Elle explique qu’auparavant les compagnies forestières néobrunswickoises payaient pour se débarrasser des rebuts. «Maintenant, une fois qu’on est passé sur les sites de coupe, ils ont plus de place pour reboiser les sites en production. C’est gagnant-gagnant», fait-elle savoir. Broyage RM travaille surtout avec Acadian Timber et JD Irving. Il faut dire qu’au Nouveau-Brunswick, les entreprises oeuvrent beaucoup en forêt privée. Avec Domtar, l’équipe de Broyage RM se déplace que pour broyer la biomasse contrairement avec leur contrat au Nouveau-Brunswick où elle repart avec la biomasse, puis la vend notamment pour Twin Rivers.

D’ailleurs, leur contrat va si bien qu’ils se sont acheté récemment un nouveau broyeur, un Morback acheté chez Cardinal, qui est très polyvalent. En tout, ils en possèdent trois. Présentement, ils ont une machine en entretien à leur maison mère à Saint-Hyacinthe et les deux autres sont au Nouveau- Brunswick. Ils ont également une flotte de camions. Selon M. Gaudette, il était nécessaire pour eux d’en acquérir. «Lorsqu’on a dû faire un choix, après la fin des contrats dans les centres de tri, on a décidé de s’enligner vers le domaine forestier. Il fallait alors avoir nos propres camions. Ça aurait été difficile d’être rentable et de contrôler de A à Z les opérations en forêt. C’est ce qui nous a permis de pousser dans le forestier », fait-il savoir. Ils font aussi appel à d’autres camionneurs en plus des leurs.

PRÉPARATION

Broyer de la biomasse en forêt s’effectue à partir du début de l’été, et ce, jusqu’à ce qu’il y ait trop de neige. Mme Roy indique qu’ils arrêtent durant le dégel au printemps. L’entreprise fait alors du transport d’engrais pour Synagri.

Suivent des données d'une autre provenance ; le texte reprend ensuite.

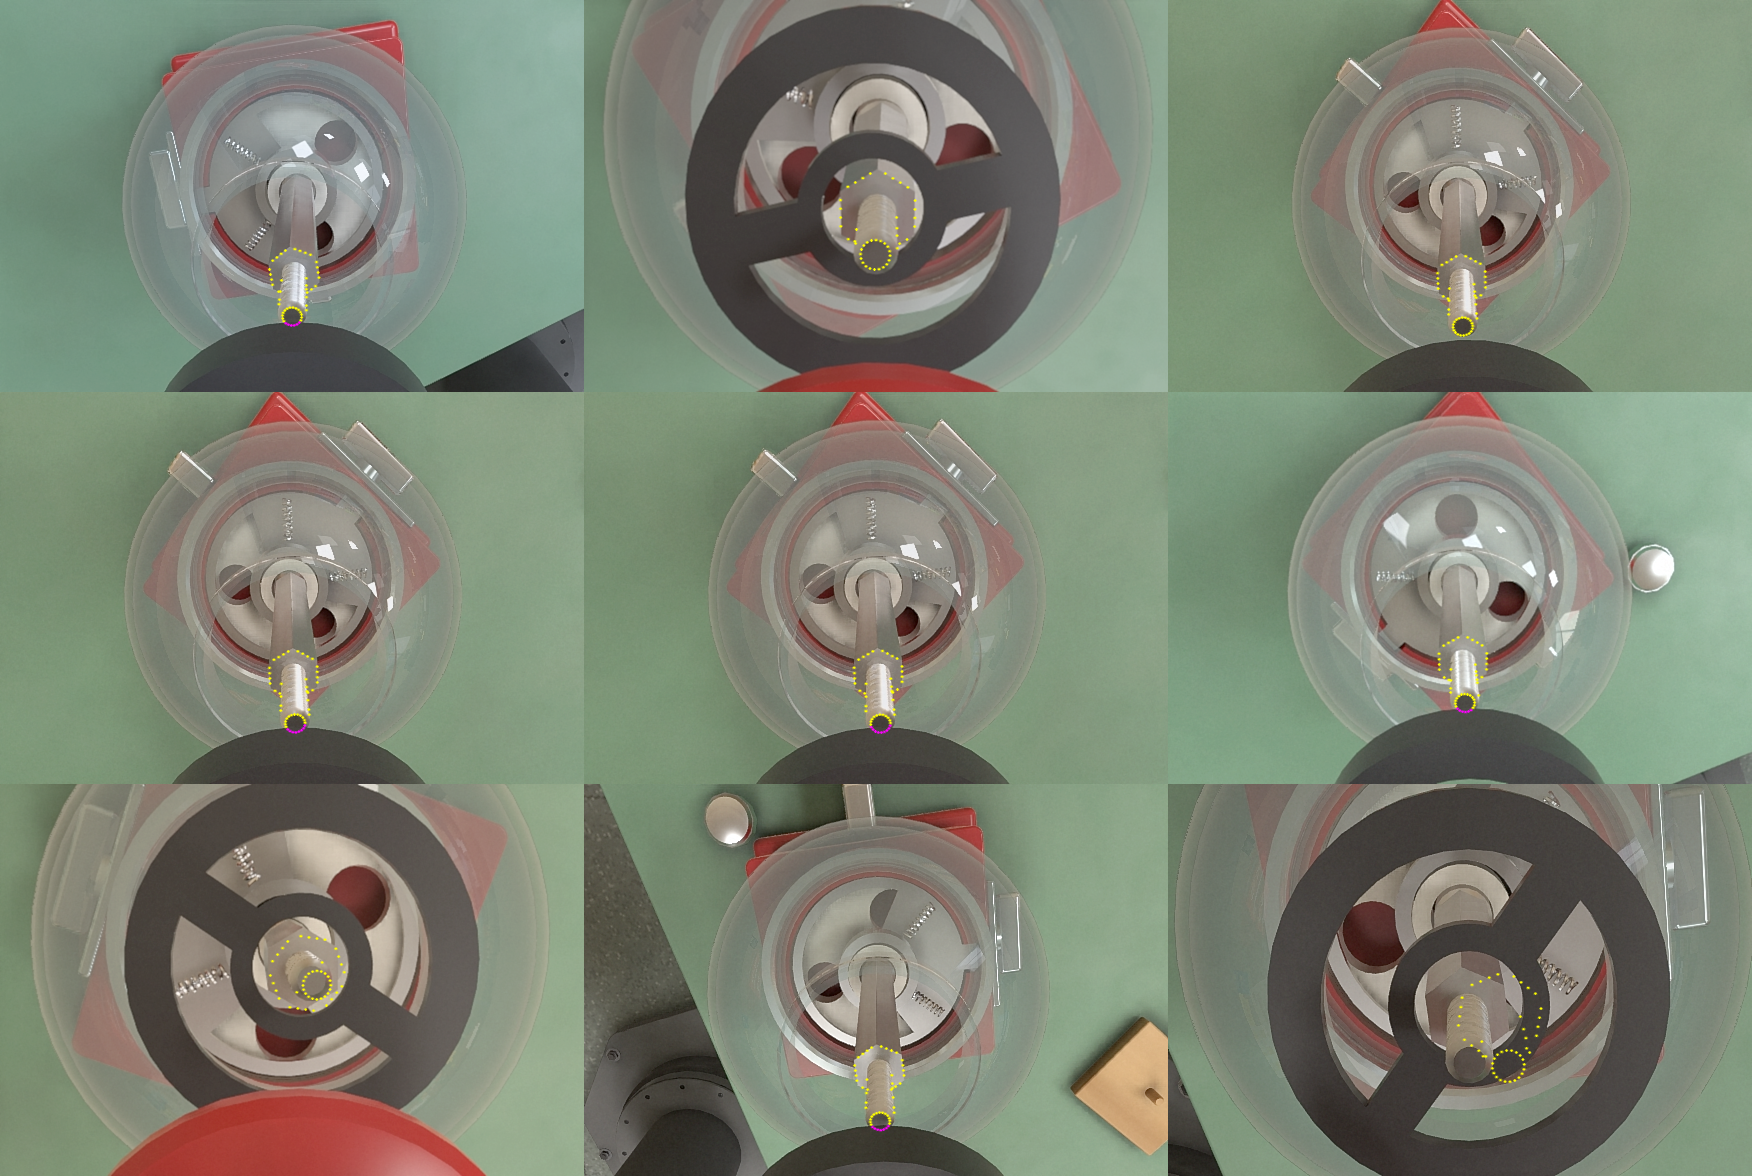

Selon les sites, ils peuvent toutefois travailler durant plusieurs semaines durant l’hiver. Il faut toutefois que le site soit accessible et qu’il ait été préparé, c’est-à-dire que les branches ont été mises en andains pour être capables de les voir le temps venu de les broyer.

Pour chaque chantier, il y a une préparation à réaliser avant d’entreprendre le travail. D’abord, on recense la biomasse à traiter et les coupes effectuées les années précédentes. Mélanie, qui est ingénieure forestière, cartographie les tas. Puis, l’équipe fait une planification en fonction des endroits où est placée la biomasse des chemins. Puis, les employés amènent le broyeur et la pelle sur un fardier. Le broyeur peut se déplacer sur chenille. Si la distance est grande, on doit embarquer les équipements à nouveau sur le fardier pour les déplacer.

RECRUTEMENT DIFFICILE

Les opérateurs des broyeurs sont difficiles à recruter. «C’est difficile de trouver de la main d’oeuvre. Présentement, nous avons trois machines et un opérateur. Toutefois, nous aurons de nouveaux employés bientôt», note Mme Roy. M. Gaudette mentionne qu’ils se sont fait dire qu’il n’y avait pas assez de demandes pour lancer une formation pour ce type d’équipement. Broyage RM doit donc elle-même former ses opérateurs. Les personnes doivent savoir opérer une pelle mécanique, mais aussi avoir des connaissances en entretien puisque les équipements nécessitent un entretien journalier. Pour leurs opérations au Nouveau-Brunswick, ils ont des employés québécois qui habitent tout près et qui y travaillent, mais aussi des gens des Maritimes.

EN CROISSANCE

En action depuis huit ans, Broyage RM connaît une croissance depuis environ quatre ans grâce surtout à leurs contrats au Nouveau-Brunswick. M. Gaudette estime que le marché québécois stagne. «Pour l’instant, le marché est saturé. Même les moulins ont de la difficulté à faire sortir leur écorce», notet-il. Il espère que les centres de cogénération lancés par Hydro-Québec permettront d’écouler la marchandise non utilisée et ainsi relancer le marché. Les centrales devraient être mises en opération au cours de l’année. «Au Québec, on a la matière. Il faut développer le marché qui va l’utiliser. Grosse problématique! On a le matériel, mais pas de preneur. C’est le gros frein», explique-t-il.

AGRILE DU FRÊNE

Broyage RM est certifié par la SIAQ pour broyer des arbres affectés par l’Agrile du frêne. «En fait, on a la recette pour que notre broyeur sorte du matériel conforme pour l’Agrile, c’est-à-dire pour qu’il n’y ait pas de risque de propagation», résume Mme Roy.